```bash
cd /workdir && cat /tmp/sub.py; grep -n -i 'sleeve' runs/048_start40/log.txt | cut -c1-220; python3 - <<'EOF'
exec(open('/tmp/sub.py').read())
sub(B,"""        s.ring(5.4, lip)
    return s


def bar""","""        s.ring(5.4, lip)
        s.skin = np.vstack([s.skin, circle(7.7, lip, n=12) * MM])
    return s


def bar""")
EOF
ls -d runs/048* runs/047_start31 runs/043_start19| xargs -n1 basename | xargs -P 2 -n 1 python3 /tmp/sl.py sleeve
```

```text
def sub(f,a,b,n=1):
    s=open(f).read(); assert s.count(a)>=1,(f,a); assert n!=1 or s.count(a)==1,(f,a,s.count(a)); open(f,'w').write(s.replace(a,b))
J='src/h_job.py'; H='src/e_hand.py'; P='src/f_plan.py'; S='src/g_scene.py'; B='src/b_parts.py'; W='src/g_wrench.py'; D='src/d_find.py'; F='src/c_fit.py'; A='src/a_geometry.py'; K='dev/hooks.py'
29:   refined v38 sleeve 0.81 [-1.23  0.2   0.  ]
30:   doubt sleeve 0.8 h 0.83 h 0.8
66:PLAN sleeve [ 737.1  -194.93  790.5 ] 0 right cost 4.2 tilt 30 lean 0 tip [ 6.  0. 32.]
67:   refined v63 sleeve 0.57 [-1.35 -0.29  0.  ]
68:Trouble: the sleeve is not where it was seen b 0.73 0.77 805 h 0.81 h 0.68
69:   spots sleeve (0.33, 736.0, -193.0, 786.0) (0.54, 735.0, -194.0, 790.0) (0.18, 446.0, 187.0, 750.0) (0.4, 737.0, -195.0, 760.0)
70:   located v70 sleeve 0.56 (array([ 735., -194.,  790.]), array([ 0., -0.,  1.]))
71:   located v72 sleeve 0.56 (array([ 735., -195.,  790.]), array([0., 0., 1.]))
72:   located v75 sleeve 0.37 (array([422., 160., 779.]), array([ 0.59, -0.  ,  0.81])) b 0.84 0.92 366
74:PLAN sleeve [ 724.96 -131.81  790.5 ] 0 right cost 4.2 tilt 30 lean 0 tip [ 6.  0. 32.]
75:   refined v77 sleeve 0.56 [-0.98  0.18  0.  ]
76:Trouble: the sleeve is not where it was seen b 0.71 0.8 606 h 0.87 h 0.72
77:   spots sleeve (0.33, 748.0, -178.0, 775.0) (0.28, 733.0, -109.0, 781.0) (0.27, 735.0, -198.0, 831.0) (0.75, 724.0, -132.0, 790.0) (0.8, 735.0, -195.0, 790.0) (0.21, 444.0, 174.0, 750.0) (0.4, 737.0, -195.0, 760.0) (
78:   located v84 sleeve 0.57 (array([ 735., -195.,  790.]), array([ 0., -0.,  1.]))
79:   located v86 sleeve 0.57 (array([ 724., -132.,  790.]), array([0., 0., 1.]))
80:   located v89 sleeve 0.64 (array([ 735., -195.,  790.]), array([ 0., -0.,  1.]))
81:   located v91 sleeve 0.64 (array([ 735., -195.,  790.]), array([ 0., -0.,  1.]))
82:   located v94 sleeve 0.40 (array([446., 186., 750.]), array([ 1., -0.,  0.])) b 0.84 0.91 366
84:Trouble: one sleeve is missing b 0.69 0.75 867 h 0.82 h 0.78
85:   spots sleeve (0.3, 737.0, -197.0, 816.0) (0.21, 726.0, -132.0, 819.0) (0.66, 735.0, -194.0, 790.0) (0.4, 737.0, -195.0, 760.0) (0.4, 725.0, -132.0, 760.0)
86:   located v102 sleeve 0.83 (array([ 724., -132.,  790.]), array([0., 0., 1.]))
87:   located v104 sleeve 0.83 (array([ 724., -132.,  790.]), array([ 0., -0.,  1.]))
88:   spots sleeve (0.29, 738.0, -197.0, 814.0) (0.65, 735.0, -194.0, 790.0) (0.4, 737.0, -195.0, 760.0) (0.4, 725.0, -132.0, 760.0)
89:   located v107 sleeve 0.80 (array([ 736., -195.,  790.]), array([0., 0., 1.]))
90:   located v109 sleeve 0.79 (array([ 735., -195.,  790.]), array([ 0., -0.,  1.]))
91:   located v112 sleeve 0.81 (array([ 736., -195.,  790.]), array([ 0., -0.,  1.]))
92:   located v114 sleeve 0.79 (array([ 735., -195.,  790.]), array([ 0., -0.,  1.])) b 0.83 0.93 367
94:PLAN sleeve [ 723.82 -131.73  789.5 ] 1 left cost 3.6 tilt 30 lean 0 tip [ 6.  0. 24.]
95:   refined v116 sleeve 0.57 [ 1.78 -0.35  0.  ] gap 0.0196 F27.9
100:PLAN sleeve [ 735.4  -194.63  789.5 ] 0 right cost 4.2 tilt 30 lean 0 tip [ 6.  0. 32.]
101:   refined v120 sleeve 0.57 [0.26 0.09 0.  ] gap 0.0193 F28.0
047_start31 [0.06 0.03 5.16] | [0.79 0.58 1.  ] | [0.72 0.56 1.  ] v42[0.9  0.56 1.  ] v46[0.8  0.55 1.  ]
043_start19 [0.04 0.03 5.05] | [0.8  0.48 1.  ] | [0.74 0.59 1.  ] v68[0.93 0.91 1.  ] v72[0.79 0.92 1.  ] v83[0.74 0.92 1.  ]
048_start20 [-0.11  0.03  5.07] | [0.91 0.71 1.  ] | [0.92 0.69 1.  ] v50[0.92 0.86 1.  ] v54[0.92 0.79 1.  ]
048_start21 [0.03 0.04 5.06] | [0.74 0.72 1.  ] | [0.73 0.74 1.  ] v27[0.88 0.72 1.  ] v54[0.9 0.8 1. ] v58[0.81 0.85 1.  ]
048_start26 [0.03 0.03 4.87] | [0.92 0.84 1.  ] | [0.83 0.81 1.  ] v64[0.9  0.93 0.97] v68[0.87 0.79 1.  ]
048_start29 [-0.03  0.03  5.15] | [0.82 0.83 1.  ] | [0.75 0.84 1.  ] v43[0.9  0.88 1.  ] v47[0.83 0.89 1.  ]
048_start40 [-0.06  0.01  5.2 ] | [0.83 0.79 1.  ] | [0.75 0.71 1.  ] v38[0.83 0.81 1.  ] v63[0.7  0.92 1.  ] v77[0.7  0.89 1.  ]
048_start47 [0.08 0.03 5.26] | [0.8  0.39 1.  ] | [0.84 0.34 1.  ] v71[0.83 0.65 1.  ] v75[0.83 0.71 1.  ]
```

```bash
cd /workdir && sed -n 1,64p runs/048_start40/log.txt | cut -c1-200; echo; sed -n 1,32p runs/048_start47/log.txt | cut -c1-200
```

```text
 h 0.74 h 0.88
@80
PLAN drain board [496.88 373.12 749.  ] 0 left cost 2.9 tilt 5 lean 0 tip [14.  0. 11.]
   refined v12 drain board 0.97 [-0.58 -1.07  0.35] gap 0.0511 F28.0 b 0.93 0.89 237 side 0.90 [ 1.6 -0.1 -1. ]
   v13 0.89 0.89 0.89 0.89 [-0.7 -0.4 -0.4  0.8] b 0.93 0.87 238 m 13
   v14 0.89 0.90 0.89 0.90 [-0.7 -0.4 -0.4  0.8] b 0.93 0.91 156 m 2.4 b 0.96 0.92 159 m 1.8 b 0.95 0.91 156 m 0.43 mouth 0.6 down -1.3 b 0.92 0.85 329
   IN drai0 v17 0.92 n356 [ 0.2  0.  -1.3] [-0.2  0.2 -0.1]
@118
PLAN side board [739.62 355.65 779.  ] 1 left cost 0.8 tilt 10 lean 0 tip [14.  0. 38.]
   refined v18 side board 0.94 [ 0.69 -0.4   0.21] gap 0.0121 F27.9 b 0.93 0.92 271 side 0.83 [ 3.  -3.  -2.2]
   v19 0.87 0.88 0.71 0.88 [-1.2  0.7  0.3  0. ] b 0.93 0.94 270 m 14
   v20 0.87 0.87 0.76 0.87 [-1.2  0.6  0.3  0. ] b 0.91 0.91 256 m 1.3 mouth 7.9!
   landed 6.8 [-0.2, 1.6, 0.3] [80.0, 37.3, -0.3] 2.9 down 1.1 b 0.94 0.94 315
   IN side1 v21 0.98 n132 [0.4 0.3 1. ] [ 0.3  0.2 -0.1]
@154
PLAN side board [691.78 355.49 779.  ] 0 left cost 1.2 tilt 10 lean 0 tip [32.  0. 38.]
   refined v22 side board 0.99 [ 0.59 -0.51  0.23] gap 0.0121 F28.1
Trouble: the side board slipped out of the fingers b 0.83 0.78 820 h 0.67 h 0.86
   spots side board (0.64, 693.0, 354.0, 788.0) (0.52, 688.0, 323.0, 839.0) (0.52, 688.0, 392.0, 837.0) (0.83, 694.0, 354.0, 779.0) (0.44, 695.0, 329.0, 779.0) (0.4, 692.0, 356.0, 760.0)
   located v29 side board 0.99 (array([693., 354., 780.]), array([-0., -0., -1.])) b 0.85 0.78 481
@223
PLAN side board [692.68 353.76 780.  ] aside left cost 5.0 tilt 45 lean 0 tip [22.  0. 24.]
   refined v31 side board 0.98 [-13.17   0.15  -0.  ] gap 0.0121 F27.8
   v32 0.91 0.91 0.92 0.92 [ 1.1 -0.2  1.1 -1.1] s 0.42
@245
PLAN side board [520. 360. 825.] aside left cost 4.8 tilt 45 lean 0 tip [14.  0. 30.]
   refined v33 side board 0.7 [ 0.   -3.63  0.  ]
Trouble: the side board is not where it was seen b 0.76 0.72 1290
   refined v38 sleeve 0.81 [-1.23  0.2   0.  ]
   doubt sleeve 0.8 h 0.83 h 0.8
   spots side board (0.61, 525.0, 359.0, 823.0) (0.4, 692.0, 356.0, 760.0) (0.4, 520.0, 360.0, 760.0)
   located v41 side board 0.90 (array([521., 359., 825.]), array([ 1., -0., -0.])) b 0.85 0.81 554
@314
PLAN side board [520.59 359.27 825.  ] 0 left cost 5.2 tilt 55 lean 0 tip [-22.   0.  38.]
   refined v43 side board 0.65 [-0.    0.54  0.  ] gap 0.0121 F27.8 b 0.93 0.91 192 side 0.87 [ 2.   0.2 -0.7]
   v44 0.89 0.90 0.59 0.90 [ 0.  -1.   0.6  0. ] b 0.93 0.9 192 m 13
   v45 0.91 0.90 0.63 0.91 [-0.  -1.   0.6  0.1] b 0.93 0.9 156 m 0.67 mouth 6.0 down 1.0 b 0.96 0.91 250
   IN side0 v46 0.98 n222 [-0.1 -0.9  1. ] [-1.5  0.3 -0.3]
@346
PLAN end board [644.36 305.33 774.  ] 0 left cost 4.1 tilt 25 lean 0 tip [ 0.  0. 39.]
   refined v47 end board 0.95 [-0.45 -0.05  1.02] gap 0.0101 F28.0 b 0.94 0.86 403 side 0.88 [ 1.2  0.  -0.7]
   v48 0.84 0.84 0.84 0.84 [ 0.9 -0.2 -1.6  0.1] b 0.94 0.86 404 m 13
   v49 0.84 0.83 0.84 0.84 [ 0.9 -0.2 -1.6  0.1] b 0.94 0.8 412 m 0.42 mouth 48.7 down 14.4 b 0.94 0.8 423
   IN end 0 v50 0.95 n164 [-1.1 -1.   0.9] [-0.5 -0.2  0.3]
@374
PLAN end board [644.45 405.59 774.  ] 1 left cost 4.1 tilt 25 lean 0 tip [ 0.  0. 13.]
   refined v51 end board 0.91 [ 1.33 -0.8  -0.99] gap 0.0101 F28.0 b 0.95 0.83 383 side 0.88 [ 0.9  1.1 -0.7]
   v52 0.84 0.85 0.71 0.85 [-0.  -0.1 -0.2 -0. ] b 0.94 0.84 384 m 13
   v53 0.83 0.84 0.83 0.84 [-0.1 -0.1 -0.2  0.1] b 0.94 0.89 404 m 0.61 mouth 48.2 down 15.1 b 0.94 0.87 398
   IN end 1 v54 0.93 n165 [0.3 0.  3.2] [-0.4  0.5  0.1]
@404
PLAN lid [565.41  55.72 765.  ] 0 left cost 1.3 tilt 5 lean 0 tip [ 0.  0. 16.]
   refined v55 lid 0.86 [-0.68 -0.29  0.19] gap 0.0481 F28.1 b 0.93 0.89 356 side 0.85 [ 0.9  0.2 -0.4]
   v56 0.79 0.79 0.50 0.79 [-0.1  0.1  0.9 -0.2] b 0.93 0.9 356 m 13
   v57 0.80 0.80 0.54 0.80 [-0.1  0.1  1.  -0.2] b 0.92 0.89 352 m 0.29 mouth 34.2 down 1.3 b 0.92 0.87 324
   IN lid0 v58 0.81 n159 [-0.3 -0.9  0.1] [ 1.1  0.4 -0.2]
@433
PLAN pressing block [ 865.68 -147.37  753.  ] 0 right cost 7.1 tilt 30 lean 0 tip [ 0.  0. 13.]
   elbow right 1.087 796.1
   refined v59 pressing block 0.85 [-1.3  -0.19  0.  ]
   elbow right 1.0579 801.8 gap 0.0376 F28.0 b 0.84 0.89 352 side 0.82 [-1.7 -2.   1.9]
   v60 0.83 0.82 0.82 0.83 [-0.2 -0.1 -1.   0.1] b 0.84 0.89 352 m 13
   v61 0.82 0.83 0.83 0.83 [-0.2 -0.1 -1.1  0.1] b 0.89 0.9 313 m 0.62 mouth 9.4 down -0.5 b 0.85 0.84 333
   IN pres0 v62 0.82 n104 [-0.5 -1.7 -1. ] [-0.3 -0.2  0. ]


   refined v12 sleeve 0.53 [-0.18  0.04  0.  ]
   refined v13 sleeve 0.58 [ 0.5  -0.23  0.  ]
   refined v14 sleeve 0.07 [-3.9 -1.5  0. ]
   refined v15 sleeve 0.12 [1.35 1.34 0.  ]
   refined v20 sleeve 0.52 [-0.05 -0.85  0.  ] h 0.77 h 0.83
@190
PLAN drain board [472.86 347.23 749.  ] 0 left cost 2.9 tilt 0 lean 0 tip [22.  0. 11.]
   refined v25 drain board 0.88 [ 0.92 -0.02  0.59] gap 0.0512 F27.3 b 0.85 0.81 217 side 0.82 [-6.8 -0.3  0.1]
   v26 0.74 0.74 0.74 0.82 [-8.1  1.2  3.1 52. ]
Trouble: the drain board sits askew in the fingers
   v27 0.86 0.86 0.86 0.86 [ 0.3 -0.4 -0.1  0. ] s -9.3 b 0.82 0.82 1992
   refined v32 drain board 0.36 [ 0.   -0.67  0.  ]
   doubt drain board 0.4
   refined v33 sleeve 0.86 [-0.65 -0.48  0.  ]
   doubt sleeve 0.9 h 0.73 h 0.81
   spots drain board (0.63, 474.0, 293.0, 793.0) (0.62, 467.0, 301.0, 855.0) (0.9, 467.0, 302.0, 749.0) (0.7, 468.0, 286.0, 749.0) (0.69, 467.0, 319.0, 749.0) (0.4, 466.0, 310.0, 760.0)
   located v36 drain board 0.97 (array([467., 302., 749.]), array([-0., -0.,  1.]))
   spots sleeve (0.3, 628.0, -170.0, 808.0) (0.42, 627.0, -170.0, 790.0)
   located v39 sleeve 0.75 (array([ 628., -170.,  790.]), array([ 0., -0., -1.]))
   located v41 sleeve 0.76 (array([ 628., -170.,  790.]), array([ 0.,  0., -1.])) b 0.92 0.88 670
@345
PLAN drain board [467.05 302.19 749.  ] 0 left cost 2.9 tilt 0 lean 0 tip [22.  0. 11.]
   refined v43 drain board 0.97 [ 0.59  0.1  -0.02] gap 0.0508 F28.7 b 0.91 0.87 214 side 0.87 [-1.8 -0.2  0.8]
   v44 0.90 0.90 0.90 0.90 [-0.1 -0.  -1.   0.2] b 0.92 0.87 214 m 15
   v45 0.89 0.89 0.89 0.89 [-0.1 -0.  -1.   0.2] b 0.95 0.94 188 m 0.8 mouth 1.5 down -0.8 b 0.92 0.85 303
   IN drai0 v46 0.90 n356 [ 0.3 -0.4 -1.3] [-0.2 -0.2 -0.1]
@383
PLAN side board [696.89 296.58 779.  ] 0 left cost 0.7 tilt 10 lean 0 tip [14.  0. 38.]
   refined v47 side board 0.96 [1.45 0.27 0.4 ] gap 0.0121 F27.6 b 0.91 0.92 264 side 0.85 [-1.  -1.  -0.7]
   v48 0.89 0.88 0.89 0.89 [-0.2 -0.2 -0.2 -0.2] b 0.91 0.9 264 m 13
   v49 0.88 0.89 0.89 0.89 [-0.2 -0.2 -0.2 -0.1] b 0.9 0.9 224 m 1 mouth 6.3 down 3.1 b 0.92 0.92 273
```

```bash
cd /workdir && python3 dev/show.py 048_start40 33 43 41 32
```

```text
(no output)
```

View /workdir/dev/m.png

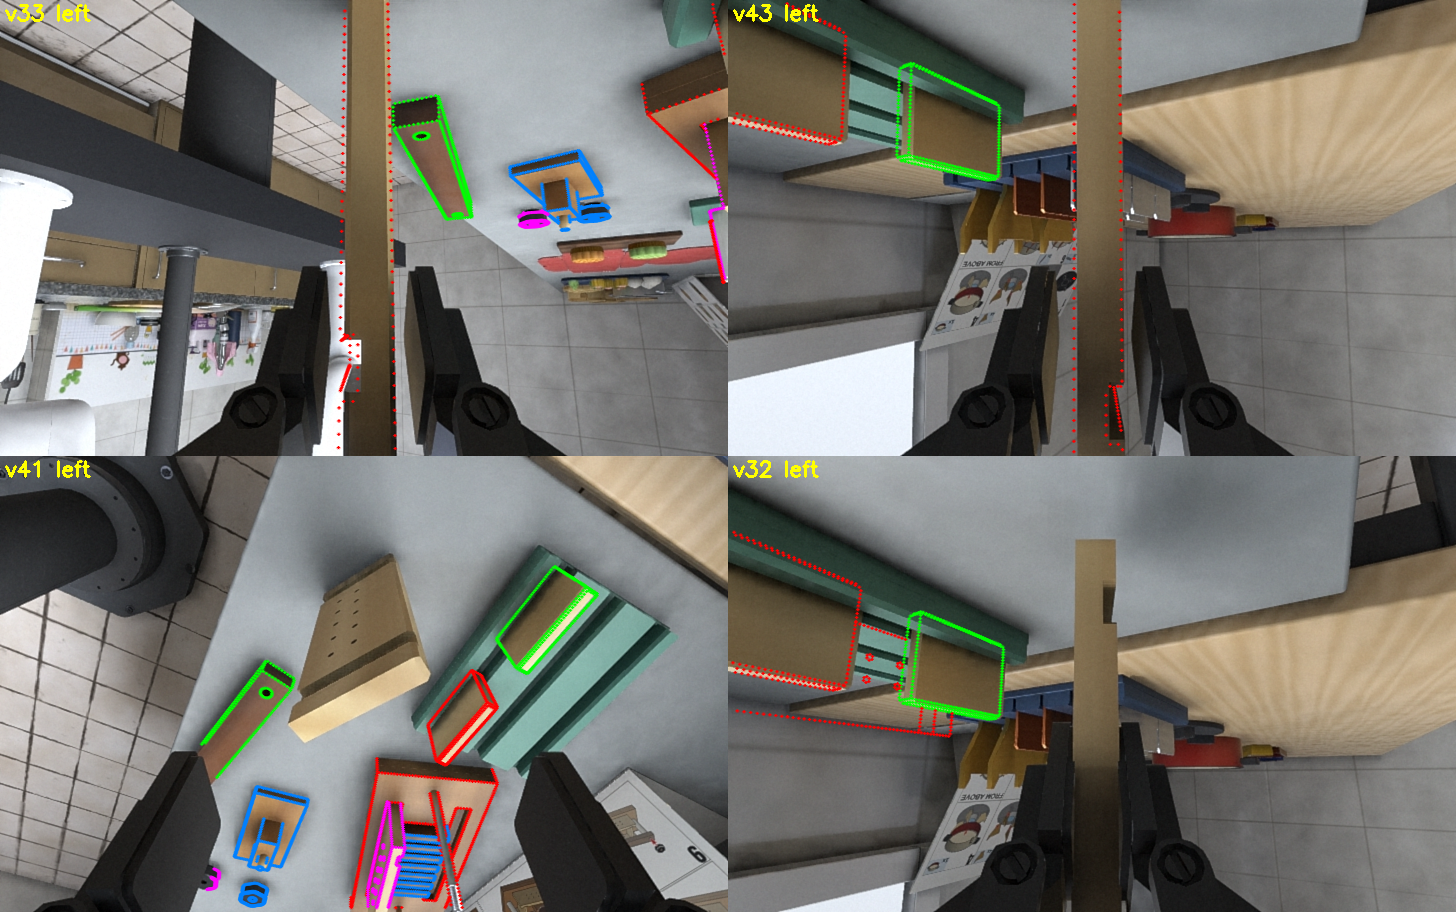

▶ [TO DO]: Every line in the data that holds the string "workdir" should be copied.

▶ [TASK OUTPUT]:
cd /workdir && cat /tmp/sub.py; grep -n -i 'sleeve' runs/048_start40/log.txt | cut -c1-220; python3 - <<'EOF'
cd /workdir && sed -n 1,64p runs/048_start40/log.txt | cut -c1-200; echo; sed -n 1,32p runs/048_start47/log.txt | cut -c1-200
cd /workdir && python3 dev/show.py 048_start40 33 43 41 32
View /workdir/dev/m.png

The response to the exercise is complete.